The winner takes it all
Just when we thought that we escaped the pandemic, war brings death’s shadow back. The Russian invasion of Ukraine destroyed the fragile geopolitical equilibrium and threw financial markets into confusion. The strike was well prepared by the Kremlin, which seems to have assessed both political and economic consequences of their acts. Is there a bigger picture behind this conflict? Who will be the real winner of the Ukraine war?
Two years ago, in the early days of the pandemic outbreak, we had painted the situation using the metaphor of the four horsemen of the Apocalypse. The first horseman brought a ravaging pandemic, and the second came with a war message. Needless to say, the second horseman is Russia’s leader Vladimir Putin. Putin has not only pushed the world to the brink of a global war but has also triggered what seems to be a global economic war.
Despite its ambitions, Russia is far from being a global economic power. While its leader has a reverie about the glorious forgotten past of the Soviet Union, Russia’s economy is highly dependent on commodities trade. So, who will back Russia economically and financially in the foreseeable eventuality of a new Iron Curtain between Moscow and the West?

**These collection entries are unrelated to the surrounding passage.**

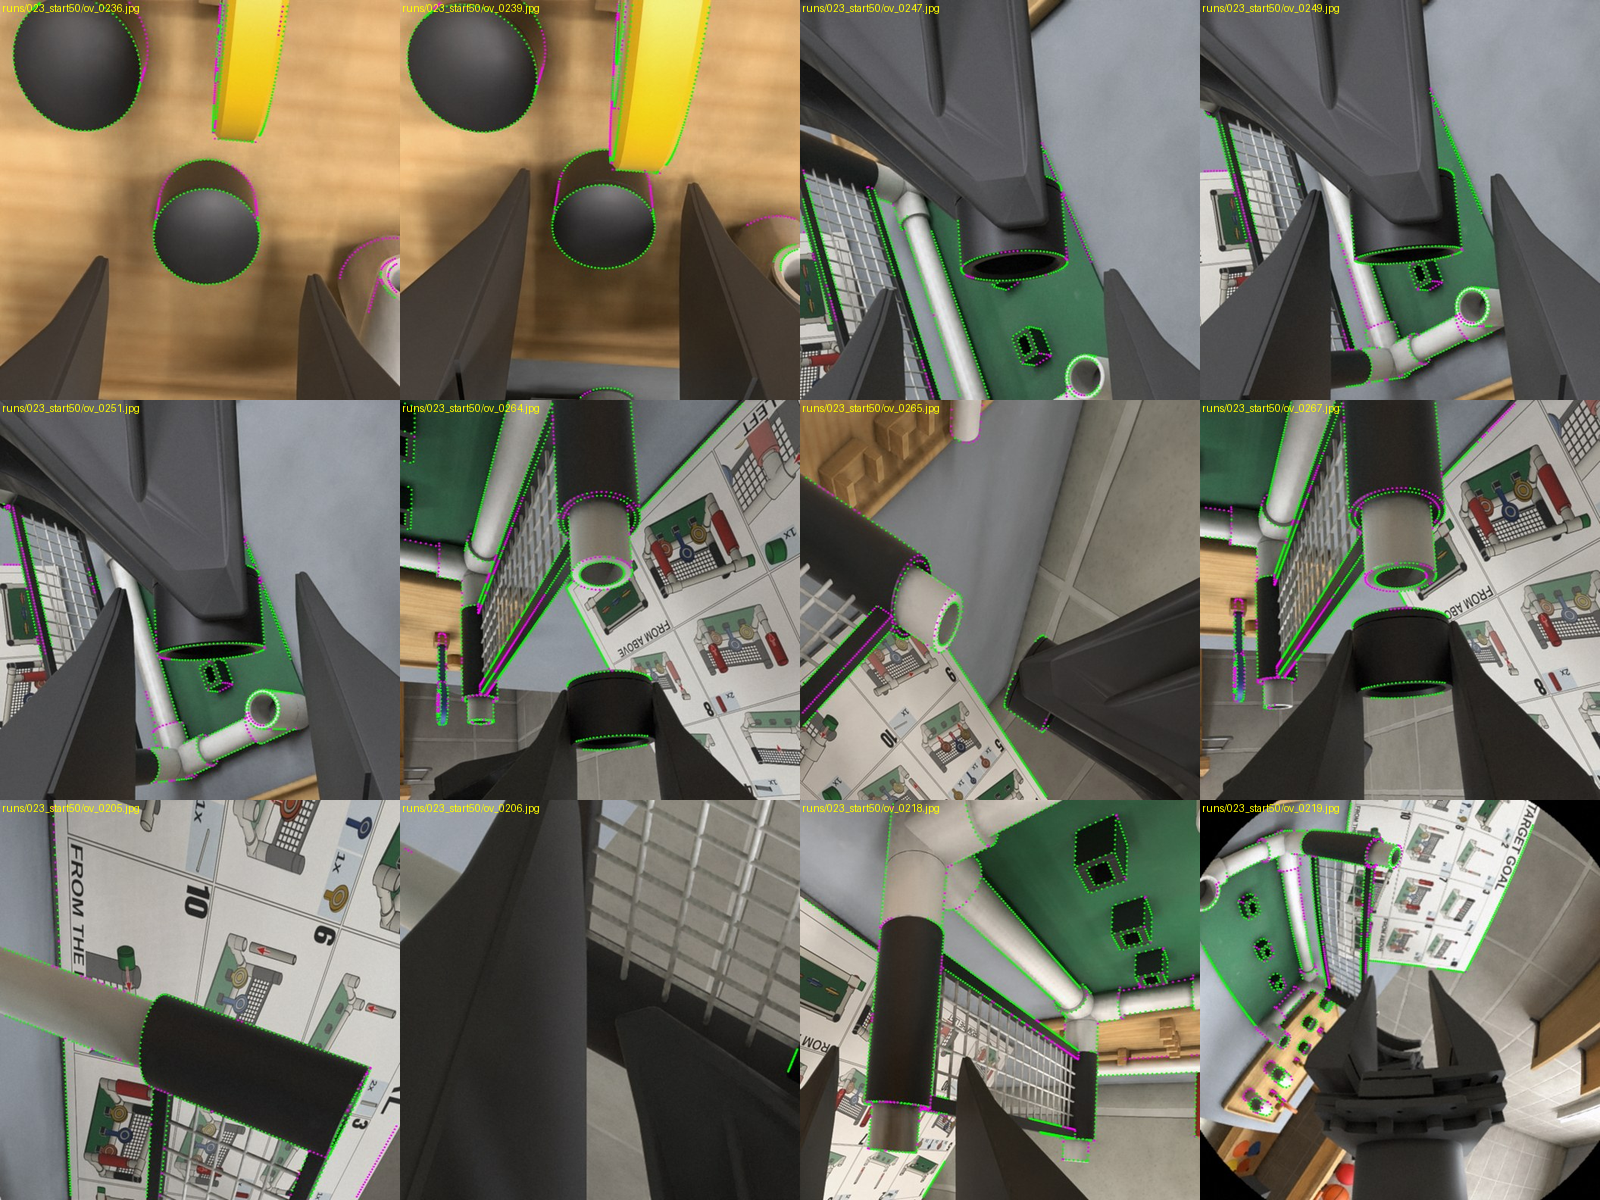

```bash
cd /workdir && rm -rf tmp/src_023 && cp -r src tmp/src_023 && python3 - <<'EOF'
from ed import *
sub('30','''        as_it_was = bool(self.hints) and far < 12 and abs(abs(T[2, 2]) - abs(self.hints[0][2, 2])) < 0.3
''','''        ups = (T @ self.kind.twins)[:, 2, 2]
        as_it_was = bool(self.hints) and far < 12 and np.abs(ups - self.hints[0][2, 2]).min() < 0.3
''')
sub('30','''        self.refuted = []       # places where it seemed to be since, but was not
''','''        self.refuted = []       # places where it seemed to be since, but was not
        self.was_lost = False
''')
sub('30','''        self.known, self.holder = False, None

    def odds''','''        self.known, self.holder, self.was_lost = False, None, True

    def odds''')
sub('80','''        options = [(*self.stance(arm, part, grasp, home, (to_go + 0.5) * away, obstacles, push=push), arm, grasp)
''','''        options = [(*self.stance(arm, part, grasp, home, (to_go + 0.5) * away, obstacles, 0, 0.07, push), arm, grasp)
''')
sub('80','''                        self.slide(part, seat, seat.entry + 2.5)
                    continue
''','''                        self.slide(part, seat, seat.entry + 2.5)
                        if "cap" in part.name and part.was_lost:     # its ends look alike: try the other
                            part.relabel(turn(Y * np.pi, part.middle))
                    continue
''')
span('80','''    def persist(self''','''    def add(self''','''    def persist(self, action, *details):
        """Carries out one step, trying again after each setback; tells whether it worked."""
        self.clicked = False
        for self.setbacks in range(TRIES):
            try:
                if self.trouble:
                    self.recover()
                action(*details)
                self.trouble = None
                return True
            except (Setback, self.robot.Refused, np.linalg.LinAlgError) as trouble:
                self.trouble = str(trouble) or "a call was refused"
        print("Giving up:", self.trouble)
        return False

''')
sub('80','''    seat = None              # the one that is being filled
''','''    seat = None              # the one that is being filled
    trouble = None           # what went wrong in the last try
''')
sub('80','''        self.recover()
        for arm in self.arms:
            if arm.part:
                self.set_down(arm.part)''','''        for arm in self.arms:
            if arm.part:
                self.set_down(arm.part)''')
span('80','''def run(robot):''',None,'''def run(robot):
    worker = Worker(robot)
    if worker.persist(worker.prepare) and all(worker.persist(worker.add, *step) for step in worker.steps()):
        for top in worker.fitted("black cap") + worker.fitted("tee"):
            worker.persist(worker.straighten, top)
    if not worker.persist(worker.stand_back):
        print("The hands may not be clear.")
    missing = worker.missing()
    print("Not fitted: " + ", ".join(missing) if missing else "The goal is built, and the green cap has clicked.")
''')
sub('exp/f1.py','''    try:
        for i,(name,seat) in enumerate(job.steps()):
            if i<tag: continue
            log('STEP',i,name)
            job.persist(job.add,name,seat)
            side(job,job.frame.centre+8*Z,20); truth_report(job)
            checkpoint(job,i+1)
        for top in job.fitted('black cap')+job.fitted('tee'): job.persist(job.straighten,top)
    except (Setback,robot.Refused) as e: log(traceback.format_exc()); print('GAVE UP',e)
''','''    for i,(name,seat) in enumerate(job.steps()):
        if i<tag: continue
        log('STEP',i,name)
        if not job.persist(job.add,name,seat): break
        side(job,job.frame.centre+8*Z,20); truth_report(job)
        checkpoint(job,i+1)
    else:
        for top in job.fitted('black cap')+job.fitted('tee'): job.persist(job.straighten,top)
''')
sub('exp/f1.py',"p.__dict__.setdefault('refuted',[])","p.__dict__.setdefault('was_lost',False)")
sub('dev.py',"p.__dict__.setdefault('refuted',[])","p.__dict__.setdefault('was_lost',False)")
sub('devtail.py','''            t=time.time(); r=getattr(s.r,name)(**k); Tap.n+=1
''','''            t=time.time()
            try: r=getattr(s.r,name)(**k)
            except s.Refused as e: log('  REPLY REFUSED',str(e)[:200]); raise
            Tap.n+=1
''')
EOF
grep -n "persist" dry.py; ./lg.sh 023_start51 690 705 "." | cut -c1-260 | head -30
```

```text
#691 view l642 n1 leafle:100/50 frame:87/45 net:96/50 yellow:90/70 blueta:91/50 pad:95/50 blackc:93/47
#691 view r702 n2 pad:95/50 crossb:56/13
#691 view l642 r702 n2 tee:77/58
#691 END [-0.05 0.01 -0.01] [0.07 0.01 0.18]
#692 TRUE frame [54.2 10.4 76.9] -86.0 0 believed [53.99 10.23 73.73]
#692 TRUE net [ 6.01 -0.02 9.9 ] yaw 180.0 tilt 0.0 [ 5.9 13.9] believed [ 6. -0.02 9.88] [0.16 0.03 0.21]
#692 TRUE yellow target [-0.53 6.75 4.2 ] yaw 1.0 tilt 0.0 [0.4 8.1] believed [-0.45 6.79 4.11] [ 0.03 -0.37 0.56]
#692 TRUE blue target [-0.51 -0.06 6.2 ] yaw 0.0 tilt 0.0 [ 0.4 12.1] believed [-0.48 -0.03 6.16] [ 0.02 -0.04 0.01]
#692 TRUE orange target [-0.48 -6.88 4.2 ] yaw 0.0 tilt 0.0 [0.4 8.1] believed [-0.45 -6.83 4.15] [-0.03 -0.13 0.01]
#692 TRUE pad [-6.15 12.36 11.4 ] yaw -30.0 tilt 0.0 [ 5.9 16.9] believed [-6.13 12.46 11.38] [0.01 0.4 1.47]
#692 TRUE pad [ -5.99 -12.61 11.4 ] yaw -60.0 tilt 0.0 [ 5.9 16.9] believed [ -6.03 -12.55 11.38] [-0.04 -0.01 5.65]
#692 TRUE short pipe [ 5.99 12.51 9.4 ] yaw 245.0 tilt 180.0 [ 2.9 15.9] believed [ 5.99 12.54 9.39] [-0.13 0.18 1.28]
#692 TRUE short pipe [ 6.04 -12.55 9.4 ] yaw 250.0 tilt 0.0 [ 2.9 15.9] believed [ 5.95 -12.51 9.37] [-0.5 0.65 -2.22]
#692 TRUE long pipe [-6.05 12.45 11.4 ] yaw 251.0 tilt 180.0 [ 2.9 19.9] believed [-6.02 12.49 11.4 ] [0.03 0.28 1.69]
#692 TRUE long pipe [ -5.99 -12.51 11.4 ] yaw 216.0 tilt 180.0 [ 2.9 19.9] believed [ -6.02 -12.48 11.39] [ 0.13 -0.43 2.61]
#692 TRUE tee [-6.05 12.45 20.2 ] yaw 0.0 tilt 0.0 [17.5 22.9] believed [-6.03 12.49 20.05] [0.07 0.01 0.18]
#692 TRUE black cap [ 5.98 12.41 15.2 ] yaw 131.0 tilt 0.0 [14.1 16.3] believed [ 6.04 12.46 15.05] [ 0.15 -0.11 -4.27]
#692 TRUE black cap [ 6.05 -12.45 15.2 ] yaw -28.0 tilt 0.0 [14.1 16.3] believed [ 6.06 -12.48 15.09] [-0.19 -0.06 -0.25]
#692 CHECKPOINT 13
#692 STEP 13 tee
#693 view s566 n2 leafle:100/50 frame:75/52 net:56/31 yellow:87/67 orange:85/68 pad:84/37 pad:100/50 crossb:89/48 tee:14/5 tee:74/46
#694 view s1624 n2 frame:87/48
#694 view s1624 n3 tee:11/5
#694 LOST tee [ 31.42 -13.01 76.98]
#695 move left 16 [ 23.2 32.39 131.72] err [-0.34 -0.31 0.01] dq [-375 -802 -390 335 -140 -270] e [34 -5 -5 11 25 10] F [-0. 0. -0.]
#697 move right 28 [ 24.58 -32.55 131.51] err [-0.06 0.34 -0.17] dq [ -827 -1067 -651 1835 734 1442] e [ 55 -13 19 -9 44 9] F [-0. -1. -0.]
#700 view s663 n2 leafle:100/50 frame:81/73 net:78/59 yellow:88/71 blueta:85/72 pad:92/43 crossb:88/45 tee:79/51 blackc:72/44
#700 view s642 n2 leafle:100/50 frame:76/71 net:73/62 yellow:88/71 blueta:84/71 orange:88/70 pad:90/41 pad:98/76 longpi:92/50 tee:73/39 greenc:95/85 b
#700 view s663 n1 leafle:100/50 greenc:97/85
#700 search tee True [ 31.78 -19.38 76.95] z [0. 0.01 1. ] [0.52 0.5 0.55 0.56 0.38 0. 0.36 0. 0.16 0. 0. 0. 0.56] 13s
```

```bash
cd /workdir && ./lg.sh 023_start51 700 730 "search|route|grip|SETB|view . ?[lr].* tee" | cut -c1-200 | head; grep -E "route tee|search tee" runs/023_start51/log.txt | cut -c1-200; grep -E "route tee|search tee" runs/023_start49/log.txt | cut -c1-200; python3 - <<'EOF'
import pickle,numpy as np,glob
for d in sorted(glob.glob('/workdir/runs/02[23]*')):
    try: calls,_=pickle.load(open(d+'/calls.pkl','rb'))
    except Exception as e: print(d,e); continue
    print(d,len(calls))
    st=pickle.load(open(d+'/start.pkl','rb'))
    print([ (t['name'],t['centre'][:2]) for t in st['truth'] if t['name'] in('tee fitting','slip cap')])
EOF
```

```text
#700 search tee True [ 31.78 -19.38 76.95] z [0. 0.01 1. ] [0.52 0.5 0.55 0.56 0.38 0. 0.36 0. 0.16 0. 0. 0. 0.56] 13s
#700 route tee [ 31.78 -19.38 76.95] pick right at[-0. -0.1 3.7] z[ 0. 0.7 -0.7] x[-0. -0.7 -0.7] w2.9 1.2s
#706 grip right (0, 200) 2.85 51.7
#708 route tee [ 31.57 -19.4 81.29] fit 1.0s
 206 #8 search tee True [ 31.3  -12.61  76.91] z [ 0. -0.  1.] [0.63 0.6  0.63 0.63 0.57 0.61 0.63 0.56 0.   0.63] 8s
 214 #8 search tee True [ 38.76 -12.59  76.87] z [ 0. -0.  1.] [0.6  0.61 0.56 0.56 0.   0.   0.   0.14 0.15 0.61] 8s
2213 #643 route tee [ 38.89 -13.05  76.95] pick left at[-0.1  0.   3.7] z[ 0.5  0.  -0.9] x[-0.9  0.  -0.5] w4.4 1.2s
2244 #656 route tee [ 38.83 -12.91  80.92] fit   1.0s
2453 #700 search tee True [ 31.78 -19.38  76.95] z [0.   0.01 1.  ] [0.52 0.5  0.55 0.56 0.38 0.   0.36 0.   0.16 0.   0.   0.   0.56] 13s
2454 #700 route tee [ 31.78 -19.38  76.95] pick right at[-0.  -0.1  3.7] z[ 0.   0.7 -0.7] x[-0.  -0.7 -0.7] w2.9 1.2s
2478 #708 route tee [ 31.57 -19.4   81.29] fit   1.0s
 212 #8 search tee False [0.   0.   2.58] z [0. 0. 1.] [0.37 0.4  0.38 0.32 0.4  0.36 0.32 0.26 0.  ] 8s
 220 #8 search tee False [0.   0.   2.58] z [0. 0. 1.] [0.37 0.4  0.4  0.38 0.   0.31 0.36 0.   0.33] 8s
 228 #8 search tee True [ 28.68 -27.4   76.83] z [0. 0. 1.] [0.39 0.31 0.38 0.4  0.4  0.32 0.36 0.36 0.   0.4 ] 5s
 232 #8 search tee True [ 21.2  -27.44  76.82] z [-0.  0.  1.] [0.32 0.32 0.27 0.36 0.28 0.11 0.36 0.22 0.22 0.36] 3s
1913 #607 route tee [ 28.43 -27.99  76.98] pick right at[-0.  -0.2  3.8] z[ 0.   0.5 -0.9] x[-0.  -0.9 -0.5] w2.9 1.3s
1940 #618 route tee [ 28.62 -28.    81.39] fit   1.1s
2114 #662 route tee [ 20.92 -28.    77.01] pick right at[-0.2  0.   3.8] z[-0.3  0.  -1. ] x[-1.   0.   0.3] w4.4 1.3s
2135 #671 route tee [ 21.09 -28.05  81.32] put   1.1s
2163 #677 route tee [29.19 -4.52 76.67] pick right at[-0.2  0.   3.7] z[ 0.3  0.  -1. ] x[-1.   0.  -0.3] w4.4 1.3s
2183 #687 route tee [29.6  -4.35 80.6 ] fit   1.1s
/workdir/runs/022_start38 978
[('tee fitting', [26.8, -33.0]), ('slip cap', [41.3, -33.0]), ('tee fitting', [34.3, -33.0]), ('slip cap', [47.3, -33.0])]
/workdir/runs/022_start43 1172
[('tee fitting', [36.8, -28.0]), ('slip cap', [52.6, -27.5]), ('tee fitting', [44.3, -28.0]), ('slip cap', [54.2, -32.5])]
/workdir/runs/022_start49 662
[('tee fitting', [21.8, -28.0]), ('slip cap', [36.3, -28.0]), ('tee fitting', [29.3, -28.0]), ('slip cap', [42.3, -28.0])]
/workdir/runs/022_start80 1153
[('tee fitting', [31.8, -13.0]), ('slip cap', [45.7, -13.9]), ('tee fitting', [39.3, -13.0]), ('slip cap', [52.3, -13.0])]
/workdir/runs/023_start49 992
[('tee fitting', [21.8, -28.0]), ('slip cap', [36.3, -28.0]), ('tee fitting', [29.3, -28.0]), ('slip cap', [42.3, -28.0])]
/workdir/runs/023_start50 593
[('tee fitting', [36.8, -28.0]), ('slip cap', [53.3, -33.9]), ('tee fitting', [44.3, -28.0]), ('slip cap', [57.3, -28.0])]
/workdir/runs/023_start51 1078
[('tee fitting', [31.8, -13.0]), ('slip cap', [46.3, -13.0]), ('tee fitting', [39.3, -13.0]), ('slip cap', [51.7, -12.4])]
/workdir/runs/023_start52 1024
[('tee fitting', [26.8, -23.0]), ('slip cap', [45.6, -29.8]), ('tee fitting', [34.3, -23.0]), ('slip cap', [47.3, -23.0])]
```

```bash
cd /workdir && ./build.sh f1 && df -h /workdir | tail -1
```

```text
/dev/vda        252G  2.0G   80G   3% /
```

The second horseman rides with the flag of economic war, and the symbols on his flag war are in Mandarin. The trade war between the United States and China enters the phase where proxies are activated. The Kremlin plays a tactical role in this trade war and aims to trigger a massive disruption in the global supply chain and generate shortages in commodities markets.
Beijing is watching Taiwan with envious eyes, and any escalation of the
conflict in the region would amplify the global chip crisis.
Financial markets are overly optimistic with respect to the impact of the Ukraine war on the global economy.
Nevertheless, both Moscow and Beijing want to trigger turmoil in financial markets that would eventually lead to a global recession.
The military aggression unfolded just a few days before the long-awaited interest rate hike announced by the Fed for March. Most likely, the Fed will revise the tampering strategy.
The situation in eastern Ukraine has undergone rapid changes, drawing great attention from the international community. China’s position would be based on the right and wrong in relation to the Ukraine issue itself. China is consistent in the fundamental position on respecting the sovereignty and territorial integrity of all countries and abiding by the purposes and principles of the U.N. Charter. Xi Jinping, Chinese President
The leading equity indices plunged significantly after the Ukraine invasion, but recovered in the last trading session. On Friday, the Dow Jones delivered a strong comeback, climbing 2.5%, a one-year record for a daily return. Investors priced in that The White House will not go to war with Russia.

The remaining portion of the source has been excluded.